Biggest Comeback in Super Bowl History
Here are the highlights of the historical Falcons and Patriots Super Bowl LI game. Heading into the fourth quarter of Super Bowl LI, the Atlanta Falcons were just 15 minutes away from pulling off one of the most improbable Super Bowl wins in recent memory. But by the end of the fourth quarter, the Falcons ended up being just minutes away from the biggest collapse in Super Bowl history.
Trailing 28-9 at the start of the fourth quarter, the New England Patriots scored 19 unanswered points in the final period of Super Bowl LI, sending the game into the first-ever overtime period in Super Bowl history. The Patriots won the coin toss in overtime, elected to receive the football, and ended the game eight plays later with a two-yard touchdown run by James White, sealing their Super Bowl LI win.
With 6:04 remaining in the third quarter, the Patriots actually trailed the Falcons by a 28-3 score. The 25-point comeback by New England is easily the largest deficit that a team has overcome to win a Super Bowl in league history.
Patriots quarterback Tom Brady finished the game completing 43 of 62 passing attempts for 466 yards, two touchdowns, and an interception on Sunday, earning him the game’s Most Valuable Player (MVP) award. That was Brady’s fourth MVP selection, surpassing the great Joe Montana for the most Super Bowl MVP awards by any player in NFL history. Brady’s total attempts, completions, and passing yards all set new Super Bowl records.
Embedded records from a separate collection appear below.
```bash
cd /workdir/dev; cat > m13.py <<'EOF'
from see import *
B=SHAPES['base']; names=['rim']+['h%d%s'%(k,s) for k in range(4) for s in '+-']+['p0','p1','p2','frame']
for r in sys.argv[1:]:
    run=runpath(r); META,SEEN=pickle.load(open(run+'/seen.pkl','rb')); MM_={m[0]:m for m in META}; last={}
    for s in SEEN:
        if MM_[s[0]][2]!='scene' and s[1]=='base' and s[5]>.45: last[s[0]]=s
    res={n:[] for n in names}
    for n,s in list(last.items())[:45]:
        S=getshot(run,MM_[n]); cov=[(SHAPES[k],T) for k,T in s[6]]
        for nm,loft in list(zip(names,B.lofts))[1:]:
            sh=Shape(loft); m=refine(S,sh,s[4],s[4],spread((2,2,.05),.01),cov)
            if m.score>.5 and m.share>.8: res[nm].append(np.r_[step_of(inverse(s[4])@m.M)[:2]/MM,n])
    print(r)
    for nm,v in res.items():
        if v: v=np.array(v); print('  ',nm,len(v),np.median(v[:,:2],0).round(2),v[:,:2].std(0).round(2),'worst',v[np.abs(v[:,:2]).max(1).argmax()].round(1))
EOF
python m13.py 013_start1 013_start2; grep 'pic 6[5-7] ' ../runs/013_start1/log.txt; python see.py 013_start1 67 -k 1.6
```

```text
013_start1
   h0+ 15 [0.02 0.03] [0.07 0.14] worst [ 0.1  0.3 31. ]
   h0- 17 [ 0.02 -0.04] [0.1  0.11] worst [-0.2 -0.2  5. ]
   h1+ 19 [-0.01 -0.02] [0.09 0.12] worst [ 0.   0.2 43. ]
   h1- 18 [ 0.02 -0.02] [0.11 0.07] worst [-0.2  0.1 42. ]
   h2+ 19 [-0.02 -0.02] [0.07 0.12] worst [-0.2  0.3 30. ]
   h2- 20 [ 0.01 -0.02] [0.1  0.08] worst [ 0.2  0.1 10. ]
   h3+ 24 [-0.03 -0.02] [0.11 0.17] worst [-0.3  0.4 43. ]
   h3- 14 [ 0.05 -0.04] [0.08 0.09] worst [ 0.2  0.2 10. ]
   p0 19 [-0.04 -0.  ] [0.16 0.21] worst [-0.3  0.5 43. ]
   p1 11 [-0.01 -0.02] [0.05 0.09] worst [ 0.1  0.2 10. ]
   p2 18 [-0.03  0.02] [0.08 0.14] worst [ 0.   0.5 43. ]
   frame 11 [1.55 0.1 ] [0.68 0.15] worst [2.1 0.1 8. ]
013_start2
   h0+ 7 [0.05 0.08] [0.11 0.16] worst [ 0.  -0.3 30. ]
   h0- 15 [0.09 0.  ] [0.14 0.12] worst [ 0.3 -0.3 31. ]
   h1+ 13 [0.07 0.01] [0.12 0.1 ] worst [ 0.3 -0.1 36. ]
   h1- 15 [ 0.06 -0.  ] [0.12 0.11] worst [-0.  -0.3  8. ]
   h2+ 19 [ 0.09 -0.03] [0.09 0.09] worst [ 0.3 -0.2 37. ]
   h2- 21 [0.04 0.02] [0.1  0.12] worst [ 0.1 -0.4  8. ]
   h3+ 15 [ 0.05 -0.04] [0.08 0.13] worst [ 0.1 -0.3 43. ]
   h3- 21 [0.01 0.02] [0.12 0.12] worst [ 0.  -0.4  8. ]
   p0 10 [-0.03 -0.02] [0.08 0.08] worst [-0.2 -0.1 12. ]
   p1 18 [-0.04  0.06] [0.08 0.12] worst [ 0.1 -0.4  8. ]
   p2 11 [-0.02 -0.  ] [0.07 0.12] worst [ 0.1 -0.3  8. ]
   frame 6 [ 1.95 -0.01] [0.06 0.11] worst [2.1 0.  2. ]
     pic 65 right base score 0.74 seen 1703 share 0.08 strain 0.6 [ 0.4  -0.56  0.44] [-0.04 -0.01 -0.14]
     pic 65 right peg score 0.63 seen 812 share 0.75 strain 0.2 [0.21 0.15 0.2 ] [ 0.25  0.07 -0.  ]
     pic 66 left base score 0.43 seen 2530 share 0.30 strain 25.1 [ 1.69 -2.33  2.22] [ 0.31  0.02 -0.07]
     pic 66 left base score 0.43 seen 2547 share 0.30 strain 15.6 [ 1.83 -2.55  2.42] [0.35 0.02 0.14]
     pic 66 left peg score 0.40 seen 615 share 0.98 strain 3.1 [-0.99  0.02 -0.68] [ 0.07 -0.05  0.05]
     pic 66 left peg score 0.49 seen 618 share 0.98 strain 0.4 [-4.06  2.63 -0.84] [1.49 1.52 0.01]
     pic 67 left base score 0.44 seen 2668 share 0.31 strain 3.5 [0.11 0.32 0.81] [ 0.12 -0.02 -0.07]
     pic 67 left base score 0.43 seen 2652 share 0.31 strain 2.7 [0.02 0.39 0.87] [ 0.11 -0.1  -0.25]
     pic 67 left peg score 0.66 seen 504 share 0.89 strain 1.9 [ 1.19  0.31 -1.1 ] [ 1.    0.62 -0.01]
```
First Half Falcons Led 21-3
After a scoreless first quarter, the proverbial floodgates seemed to burst open in Atlanta’s favor. The Falcons scored touchdowns on their first two drives of the quarter, going 133 total yards in only ten plays. Running back Devonta Freeman broke the scoring open with a five yard touchdown run, and then quarterback Matt Ryan threw a 19-yard touchdown pass to rookie tight end Austin Hooper on the second drive. Then, down 14-0, Brady threw an interception on the Patriots ensuing drive which was returned 82 yards for a touchdown by Falcons cornerback Robert Alford, giving Atlanta a seemingly commanding 21-0 lead with only 2:21 left in the first half. Despite possessing the ball for only 10 minutes and 25 seconds in the first half, the Falcons went into halftime with a 21-3 lead.
Second Half Patriot’s 25 Point Comeback
After both teams traded three-and-outs to start the second half, Atlanta extended their lead to 28-3 after Matt Ryan threw a six-yard touchdown pass to running back Tevin Coleman. But from that point forward, New England scored points on five of their next six drives; the only drive they didn’t score points on was when they knelt on the ball with only three second left in regulation, to send the game to overtime.
The Patriots finished drive spanning 75 yards on 13 plays with a five yard touchdown pass from Brady to White. That cut the lead to 28-9, after kicker Stephen Gostkowski missed the extra point.
On the Patriots next drive, Gostkowski hit a 33-yard field goal, cutting the lead to 28-12. When the Falcons got the ball back, one of the key plays that changed the entire game took place. Patriot’s linebacker, Donta Hightowe, sacked Ryan and stripped him of the football, which New England defensive lineman, Alan Branch, recovered at the Falcons 25-yard line.
Five plays later, Brady threw a touchdown pass to wide receiver Danny Amendola, and White ran in the two-point conversion, making the score 28-20. The Falcons actually responded with a drive that seemingly would’ve put the game away. They got deep into New England territory — as far as Patriots’ 22-yard line — but were then pushed back 23 yards, and out of field goal range, thanks to a sack and a holding penalty. That forced them to punt the football to New England, giving the Patriots the football back with 3:30 left in the game.
Even after getting the ball back on their own nine-yard line, the Patriots methodically went the distance of the field on only 10 plays. White ran in the touchdown to end the drive from one yard out, and then Brady completed the two-point conversion via a pass to Amendola, to tie the game at 28.
New England won the coin toss in overtime, and elected to receive the football. Once they got the ball, it was basically time to warm up the proverbial fat lady for Atlanta.
Regardless of all the recent controversies surrounding Brady, head coach Bill Belichick, and the New England Patriots organization as a whole, it appears that the legacy of all three is now cemented. Brady should go down as the greatest quarterback of all time. Belichick should go down as the most successful head coach of all time. This Patriots dynasty, spanning from 2001 ’til today, should go down as the greatest NFL dynasty of all time.